Visual Music Systems

Press Coverage

In 2019, the New Hampshire Union Leader published a series of articles on Bill Sebastian and visual music. Mike Cote writes, “The sites and sounds transport you to another place, as if you were so mesmerized by an abstract painting that you stepped inside it to watch it shift and swirl around you” (Coates, 2019).
In 2018, Brian Coleman reviewed VMS’s art for Dig Boston. He wrote, “Then the music starts. Columns of color and shape begin to cascade in front of you, like liquid fireworks. Shapes that look like thick smoke or neon jellyfish float by to the left, right, and underneath” (Coleman, 2018).
In 2013, James Sullivan wrote a feature piece for the Boston Globe on Visual Music Systems. He wrote, “The potential life-changing perceptions [Bill Sebastian] imagines the OVC offering go far beyond simple sensory pleasures, he says” (Sullivan, 2013).

John Bishop, of Video Magazine in 1982, added in that “the emotional energy of the visuals equals and at times surpasses that of the music.
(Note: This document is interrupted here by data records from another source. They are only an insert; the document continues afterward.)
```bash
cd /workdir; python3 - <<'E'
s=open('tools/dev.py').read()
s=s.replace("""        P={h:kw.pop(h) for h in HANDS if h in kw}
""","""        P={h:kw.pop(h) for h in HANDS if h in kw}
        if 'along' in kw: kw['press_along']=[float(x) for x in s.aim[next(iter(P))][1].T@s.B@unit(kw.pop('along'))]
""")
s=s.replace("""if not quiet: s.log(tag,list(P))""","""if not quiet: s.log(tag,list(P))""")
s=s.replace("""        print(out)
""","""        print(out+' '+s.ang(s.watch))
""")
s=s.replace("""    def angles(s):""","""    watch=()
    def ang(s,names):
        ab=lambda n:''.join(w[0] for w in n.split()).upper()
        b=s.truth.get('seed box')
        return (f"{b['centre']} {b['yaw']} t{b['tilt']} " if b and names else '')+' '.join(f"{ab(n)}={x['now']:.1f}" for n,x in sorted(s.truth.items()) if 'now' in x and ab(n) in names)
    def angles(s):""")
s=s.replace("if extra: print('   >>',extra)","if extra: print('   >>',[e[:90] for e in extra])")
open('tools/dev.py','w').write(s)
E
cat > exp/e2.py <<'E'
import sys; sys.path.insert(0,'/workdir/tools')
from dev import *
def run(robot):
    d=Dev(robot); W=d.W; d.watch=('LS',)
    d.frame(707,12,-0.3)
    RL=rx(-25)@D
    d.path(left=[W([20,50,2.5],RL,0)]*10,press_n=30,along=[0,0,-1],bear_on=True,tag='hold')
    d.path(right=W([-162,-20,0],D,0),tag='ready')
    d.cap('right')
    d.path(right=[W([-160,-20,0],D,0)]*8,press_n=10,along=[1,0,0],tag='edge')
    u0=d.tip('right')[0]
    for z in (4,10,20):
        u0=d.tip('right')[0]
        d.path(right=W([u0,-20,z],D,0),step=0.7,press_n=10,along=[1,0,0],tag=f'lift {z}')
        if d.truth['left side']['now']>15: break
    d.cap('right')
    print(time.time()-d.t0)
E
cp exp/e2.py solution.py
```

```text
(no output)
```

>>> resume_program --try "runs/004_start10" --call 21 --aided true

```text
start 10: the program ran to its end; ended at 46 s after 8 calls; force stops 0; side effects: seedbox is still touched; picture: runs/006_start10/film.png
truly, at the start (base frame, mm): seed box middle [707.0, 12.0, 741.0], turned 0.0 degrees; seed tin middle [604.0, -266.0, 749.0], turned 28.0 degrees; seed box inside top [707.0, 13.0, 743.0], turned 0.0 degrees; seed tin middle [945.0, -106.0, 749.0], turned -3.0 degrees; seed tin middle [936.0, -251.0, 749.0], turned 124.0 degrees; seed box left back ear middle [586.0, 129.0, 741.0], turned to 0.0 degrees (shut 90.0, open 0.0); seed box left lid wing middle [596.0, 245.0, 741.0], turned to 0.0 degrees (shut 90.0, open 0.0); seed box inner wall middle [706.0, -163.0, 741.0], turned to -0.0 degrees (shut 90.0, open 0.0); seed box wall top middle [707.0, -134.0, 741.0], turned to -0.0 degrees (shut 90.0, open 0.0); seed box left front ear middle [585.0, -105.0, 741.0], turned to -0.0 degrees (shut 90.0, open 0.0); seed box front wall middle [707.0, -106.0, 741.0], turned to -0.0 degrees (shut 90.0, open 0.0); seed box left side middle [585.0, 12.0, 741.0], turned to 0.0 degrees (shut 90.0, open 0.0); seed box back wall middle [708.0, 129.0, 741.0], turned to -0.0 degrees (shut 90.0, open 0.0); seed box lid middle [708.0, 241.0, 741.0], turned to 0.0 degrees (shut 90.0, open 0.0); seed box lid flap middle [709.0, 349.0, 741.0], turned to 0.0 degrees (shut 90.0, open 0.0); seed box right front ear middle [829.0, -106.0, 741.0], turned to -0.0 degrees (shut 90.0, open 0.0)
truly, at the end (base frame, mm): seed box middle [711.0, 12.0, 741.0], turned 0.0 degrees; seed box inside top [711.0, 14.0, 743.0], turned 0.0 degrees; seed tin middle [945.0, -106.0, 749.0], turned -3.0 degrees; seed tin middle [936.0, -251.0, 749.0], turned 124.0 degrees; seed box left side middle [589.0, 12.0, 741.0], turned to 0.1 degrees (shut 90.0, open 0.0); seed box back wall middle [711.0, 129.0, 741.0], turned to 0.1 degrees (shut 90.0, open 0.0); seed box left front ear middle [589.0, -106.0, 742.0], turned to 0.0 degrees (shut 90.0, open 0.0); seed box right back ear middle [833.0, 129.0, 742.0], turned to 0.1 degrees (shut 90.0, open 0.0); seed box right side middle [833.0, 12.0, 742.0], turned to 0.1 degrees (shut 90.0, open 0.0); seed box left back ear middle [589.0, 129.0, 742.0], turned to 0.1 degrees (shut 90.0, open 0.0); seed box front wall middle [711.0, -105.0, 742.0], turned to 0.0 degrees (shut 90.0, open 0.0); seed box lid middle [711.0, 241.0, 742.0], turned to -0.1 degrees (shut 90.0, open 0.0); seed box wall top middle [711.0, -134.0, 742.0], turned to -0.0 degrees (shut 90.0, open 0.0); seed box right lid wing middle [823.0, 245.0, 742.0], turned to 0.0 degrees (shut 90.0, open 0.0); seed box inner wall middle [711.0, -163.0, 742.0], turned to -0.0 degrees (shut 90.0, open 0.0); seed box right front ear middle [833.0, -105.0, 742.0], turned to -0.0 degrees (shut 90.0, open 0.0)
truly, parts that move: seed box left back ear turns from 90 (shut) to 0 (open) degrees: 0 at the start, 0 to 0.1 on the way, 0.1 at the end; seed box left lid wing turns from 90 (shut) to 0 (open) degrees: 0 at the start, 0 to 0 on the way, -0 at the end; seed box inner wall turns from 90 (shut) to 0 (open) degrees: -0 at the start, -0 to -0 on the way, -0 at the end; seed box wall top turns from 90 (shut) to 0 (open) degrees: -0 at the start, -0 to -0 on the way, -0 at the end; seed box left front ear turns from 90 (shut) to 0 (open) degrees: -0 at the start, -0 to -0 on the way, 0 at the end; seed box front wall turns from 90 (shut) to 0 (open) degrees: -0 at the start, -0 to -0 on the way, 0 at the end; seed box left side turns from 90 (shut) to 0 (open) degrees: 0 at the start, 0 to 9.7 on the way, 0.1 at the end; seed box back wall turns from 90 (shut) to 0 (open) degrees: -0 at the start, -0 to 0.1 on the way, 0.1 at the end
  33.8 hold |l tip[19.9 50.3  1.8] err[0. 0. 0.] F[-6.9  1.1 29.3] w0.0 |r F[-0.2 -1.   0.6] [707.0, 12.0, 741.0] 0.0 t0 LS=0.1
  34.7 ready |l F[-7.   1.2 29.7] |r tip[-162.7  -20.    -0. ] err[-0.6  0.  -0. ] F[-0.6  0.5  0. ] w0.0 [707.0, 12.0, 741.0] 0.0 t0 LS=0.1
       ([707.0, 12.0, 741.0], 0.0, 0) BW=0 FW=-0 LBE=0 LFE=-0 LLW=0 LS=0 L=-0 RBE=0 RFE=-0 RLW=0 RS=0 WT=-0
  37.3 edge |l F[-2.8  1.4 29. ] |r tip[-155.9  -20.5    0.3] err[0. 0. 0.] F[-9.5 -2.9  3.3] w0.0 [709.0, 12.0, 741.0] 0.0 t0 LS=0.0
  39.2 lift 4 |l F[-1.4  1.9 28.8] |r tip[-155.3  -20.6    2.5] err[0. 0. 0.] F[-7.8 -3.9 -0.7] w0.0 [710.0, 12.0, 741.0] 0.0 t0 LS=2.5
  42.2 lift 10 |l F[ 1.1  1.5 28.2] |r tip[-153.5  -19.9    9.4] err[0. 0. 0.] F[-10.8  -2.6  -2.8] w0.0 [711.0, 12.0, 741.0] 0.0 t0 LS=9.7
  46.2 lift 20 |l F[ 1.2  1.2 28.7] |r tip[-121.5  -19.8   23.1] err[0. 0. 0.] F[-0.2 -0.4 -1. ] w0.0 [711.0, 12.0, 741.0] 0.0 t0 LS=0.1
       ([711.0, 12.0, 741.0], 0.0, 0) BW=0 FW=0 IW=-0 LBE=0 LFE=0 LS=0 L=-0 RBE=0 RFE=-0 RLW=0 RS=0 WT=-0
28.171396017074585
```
The images are not slaves to the sounds but function the way a dancer does; interpreting, harmonizing, and enlarging the space created by the music” (Bishop, 1982). 

 

Bob Stewart, of Heavy Metal Magazine in 1980, described the OVC as “Bill Sebastian’s towering color organ. Despite the technology involved the main factor here is personal expression. Sebastian’s hands glide over four hundred touch sensitive buttons as he does his electronic finger-painting, concentrating on size, symmetry, sharpness, continuity, and other emotionally significant concepts of the changing patterns seen on the eleven-by-ten foot display screen. He’s not switching on a gadget. Sebastian really is an artist functioning in a manner similar to a musician and performing on an instrument of great range and flexibility” (Stewart, 1980).